A storm, a declaration, and a plow fire


by Brandon Mayer, Local Journalism Initiative Reporter

Many parts of Ontario were hit hard by a severe winter storm last week, the aftermath of which lasted several days. In North Dundas, the storm on Monday, January 17 was reported to have been the largest the area has seen since 2016. Winchester saw a dumping of over 40cm of snow within less than a 24-hour period, while some places west of the area are reported to have had even more snow.

The agency which oversees school bus transportation in the region – Student Transportation of Eastern Ontario (STEO) – made the rare decision to cancel buses the day before the storm, before the first snowflake fell. Several hours after the initial decision was made, it was announced that schools in the region would be closed to staff and students as well, over concerns that not enough staff would make it in to supervise any students who arrived. Transportation was virtually impossible on unplowed side roads in the region for most of the day on Monday.

School buses were again cancelled by STEO on January 18, though schools remained open. While Tuesday’s weather was sunny, many side roads had not yet been plowed, and blowing winds re-covered most roads which had been plowed, causing large snow drifts. Another lighter snowfall hit the area on January 19, with about 10cm of accumulation.

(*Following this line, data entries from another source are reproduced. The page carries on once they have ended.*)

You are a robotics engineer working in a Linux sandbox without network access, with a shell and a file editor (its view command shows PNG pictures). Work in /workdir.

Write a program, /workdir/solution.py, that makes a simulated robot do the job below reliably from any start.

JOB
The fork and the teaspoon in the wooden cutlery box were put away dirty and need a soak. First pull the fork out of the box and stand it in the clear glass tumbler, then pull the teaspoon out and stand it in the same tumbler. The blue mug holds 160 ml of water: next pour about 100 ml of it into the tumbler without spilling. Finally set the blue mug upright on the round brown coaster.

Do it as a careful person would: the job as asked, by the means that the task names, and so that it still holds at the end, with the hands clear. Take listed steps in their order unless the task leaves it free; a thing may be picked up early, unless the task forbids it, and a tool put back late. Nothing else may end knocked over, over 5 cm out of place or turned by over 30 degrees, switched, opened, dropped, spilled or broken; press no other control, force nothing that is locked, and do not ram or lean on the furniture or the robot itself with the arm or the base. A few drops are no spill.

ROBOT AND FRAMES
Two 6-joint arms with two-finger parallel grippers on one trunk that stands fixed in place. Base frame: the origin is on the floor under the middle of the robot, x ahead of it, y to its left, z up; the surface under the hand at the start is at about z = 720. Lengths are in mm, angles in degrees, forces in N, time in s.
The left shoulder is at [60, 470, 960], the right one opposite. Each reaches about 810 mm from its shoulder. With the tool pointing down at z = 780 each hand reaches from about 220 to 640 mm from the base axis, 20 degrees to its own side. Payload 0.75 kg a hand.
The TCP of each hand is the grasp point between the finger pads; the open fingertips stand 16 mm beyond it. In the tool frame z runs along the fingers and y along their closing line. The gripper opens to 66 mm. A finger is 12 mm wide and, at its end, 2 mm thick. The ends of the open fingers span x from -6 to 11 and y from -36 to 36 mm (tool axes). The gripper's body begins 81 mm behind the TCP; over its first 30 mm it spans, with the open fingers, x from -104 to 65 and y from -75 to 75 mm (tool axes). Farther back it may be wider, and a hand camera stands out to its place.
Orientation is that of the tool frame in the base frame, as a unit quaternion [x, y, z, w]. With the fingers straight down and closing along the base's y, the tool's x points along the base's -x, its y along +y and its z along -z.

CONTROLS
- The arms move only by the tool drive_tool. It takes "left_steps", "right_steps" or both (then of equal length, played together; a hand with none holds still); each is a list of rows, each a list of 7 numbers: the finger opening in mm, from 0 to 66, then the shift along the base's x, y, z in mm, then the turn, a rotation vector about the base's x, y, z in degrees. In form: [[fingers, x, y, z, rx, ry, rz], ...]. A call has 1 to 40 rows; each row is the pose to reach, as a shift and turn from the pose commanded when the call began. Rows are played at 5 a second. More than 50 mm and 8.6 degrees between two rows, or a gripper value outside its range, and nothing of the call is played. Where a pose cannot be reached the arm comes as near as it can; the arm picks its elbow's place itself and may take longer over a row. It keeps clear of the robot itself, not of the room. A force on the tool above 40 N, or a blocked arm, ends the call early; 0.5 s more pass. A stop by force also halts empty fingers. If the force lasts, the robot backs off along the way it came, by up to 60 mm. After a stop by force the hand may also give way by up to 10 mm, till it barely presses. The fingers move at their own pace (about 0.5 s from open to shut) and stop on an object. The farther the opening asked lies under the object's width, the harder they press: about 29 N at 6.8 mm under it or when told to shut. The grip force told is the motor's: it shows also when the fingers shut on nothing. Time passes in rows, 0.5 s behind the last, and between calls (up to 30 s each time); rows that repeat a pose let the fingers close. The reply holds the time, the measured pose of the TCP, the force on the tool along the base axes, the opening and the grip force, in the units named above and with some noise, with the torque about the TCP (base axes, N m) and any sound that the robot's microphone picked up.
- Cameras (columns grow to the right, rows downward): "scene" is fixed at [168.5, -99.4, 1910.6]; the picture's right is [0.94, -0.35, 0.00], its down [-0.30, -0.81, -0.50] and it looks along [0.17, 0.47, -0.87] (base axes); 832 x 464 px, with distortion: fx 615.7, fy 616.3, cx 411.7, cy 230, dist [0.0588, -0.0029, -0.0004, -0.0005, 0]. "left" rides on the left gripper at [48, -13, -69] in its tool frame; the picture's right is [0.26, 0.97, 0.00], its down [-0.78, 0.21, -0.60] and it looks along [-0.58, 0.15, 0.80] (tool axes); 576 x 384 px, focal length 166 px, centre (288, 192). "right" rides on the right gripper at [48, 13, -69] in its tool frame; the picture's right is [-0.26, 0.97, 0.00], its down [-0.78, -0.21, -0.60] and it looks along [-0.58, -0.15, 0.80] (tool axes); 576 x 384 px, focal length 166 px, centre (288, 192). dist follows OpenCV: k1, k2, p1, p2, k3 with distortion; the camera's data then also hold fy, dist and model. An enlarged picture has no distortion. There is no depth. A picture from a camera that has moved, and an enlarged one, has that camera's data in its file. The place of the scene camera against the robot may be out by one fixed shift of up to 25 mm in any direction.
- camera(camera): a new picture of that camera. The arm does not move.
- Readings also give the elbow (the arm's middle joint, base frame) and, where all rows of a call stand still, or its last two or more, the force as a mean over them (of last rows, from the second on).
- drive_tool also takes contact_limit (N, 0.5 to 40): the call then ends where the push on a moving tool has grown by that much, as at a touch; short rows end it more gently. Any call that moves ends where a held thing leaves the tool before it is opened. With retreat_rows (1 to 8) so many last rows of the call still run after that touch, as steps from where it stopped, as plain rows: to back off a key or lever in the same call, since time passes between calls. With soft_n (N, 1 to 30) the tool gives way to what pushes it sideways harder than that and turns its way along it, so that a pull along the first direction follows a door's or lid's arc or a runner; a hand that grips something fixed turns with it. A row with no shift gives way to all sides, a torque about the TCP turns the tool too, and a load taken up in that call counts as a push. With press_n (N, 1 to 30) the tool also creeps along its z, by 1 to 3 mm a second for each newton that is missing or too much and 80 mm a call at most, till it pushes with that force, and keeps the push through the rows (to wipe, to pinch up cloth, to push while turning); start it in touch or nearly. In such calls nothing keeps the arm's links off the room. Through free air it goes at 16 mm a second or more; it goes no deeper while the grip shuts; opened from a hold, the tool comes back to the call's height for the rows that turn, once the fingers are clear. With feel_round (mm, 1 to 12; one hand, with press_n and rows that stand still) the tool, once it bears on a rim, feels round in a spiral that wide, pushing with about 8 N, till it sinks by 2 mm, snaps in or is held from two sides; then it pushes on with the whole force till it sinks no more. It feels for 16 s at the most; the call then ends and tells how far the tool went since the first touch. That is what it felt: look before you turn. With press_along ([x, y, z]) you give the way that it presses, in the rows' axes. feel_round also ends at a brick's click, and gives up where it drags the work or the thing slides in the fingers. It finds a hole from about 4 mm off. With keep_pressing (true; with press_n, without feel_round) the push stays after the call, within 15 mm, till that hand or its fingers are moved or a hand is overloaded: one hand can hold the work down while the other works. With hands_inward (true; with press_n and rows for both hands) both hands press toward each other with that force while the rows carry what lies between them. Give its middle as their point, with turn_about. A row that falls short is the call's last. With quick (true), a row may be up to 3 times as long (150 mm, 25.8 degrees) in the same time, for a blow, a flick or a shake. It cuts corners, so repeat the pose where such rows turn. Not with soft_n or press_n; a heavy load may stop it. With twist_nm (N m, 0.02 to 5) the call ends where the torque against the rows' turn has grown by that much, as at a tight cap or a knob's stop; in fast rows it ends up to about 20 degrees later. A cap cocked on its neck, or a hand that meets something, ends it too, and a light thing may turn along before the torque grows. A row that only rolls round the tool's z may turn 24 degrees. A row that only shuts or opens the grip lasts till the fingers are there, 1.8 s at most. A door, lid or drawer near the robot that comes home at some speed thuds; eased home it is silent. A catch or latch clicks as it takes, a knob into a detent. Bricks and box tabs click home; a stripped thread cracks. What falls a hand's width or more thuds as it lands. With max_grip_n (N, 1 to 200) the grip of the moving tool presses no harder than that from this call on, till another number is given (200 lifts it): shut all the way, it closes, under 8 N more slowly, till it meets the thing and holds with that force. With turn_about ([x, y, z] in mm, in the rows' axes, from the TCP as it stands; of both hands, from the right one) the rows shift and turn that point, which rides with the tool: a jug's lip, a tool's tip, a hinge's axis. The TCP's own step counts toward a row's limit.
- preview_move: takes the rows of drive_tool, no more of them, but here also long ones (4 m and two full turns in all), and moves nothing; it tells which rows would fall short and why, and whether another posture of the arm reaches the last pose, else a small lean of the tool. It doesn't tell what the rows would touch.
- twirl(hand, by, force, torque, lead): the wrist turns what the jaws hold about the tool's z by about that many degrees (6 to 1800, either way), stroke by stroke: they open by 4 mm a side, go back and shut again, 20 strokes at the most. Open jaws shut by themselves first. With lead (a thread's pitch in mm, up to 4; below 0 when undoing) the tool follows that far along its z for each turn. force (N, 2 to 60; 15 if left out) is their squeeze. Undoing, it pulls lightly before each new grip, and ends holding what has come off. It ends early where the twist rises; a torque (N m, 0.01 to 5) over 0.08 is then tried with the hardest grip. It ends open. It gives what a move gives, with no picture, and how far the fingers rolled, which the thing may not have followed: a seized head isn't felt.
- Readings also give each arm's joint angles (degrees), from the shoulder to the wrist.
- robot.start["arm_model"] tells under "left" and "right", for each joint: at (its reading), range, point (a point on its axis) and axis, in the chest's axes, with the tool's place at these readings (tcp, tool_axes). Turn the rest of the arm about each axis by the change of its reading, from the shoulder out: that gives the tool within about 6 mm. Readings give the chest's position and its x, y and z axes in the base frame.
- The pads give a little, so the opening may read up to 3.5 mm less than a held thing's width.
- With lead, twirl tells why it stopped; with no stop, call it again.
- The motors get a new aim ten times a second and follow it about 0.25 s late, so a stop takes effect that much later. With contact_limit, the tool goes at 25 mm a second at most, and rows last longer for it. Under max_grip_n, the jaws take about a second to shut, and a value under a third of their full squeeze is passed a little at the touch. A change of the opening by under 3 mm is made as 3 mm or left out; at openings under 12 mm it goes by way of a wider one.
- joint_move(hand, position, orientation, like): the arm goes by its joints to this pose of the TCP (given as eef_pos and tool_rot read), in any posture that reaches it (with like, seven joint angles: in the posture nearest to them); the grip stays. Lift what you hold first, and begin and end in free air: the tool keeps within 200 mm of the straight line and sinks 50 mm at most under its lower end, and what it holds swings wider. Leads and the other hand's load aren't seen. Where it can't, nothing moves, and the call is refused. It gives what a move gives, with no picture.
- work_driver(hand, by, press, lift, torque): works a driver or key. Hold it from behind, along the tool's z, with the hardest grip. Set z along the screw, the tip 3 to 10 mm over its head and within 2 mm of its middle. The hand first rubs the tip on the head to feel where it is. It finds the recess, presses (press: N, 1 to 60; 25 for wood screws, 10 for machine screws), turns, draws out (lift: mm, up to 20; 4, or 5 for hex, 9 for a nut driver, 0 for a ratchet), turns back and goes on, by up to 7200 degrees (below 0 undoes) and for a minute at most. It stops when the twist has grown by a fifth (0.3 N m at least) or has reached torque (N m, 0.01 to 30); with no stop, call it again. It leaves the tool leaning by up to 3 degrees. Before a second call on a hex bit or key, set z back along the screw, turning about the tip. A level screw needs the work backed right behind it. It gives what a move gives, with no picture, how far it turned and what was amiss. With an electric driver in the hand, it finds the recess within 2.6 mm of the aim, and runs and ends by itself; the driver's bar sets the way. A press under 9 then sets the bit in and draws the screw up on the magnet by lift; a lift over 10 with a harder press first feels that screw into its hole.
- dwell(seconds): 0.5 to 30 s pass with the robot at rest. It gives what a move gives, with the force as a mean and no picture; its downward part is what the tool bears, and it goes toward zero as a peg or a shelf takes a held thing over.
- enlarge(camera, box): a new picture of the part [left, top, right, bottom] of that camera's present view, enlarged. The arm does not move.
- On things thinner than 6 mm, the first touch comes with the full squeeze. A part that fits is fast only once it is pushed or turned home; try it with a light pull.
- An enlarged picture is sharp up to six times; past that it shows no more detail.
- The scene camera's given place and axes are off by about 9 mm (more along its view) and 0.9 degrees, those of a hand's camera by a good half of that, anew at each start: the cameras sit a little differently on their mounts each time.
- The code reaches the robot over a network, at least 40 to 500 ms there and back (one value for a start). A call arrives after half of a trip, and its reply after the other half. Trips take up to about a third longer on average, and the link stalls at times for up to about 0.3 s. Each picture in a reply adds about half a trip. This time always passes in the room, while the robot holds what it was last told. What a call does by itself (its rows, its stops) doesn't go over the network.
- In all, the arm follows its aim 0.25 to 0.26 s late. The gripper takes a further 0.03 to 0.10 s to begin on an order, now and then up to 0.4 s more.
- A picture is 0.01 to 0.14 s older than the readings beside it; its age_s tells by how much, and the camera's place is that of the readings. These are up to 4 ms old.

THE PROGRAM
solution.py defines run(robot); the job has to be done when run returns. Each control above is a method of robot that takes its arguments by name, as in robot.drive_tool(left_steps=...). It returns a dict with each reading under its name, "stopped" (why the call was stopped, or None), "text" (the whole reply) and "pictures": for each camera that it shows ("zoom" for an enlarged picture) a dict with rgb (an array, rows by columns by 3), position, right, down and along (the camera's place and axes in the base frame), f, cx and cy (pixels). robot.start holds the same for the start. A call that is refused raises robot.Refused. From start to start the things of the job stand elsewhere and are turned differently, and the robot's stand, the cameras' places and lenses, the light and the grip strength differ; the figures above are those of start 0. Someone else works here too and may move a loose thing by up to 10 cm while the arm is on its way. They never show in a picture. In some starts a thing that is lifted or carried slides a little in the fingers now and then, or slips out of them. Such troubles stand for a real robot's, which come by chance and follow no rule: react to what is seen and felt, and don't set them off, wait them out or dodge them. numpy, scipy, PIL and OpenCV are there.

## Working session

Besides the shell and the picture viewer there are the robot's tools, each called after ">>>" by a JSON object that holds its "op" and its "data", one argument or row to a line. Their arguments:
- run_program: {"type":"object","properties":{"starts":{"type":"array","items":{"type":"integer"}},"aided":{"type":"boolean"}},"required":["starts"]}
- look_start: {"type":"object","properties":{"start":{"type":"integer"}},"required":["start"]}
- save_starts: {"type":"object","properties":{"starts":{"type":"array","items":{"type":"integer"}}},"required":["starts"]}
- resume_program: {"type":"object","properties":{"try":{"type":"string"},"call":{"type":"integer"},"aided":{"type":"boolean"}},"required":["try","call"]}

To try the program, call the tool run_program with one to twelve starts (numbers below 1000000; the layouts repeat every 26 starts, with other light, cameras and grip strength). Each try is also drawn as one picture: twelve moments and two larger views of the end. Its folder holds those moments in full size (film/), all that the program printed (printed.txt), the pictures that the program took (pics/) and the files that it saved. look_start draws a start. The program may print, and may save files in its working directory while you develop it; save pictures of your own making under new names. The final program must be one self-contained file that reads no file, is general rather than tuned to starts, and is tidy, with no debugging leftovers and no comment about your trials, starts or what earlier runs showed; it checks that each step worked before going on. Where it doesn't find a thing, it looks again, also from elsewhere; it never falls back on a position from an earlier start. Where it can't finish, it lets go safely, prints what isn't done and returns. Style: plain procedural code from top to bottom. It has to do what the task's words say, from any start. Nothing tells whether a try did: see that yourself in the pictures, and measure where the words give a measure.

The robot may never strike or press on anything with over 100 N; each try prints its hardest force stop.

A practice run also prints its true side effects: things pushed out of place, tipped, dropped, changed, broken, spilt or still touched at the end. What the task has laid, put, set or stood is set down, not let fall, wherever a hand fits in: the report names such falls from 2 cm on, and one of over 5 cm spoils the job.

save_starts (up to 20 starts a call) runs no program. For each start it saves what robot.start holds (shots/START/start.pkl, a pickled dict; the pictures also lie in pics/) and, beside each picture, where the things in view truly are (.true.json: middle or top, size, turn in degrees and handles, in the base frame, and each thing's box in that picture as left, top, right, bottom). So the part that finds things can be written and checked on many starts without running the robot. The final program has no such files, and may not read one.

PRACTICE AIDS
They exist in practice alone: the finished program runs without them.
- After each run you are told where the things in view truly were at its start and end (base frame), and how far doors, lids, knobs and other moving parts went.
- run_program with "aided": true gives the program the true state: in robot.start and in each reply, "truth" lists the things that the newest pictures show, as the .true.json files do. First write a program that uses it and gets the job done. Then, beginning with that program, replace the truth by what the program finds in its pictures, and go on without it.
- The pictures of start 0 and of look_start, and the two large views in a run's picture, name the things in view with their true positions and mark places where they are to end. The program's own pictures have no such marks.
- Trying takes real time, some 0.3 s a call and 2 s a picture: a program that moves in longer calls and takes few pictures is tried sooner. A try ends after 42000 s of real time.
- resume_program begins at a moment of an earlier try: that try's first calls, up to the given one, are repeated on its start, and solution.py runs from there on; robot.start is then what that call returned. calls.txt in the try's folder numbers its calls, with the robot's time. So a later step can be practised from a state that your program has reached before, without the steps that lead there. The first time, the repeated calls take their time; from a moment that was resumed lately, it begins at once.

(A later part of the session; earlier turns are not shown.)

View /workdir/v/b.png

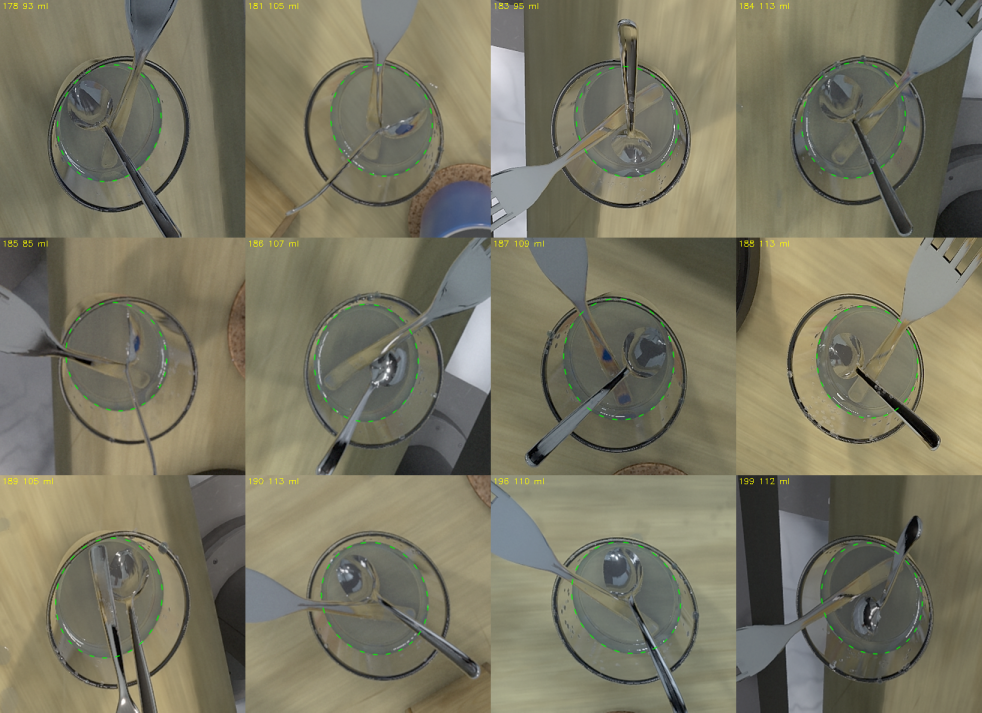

School buses were not officially cancelled, causing disapproval from many parents due to the road conditions. But over 200 individual bus delays or cancellations were reported in STEO’s coverage area.

The Township of North Dundas made a declaration of a “Significant Weather Event” on the morning of January 18, letting residents know that area roads would not be maintained to the usual standard due to several factors, including the ongoing weather event, two snow plows out of commission, and other “unforeseen circumstances.” The declaration was made for a 72-hour period, and read in part: “The public is advised to exercise caution when travelling on roadways and sidewalks, avoid any unnecessary travel, and, if possible, stay at home, as it may take longer than usual to restore conditions back to a normal state.”

One issue which hurt the road clearing operations in North Dundas was a snow plow fire, which destroyed one of the Township’s own trucks. A picture of the destroyed truck was posted on the Township’s Facebook page, with a message from Mayor Tony Fraser thanking Municipal employees for their hard work. The post notes that other Township equipment was also put out of service by the fire, though the details of this are unclear.

Many readers have likely seen recent ads on television and streaming services promoting a Government of Canada information base called “Get Prepared.” The website aims to provide information to Canadians on understanding the emergency and disaster risks in their area, as well as how to make an emergency plan and an emergency kit. Storms such as the one last week reinforce the message that being prepared for natural disasters should be a priority. The Get Prepared online resource can be accessed at www.getprepared.gc.ca/index-en.aspx.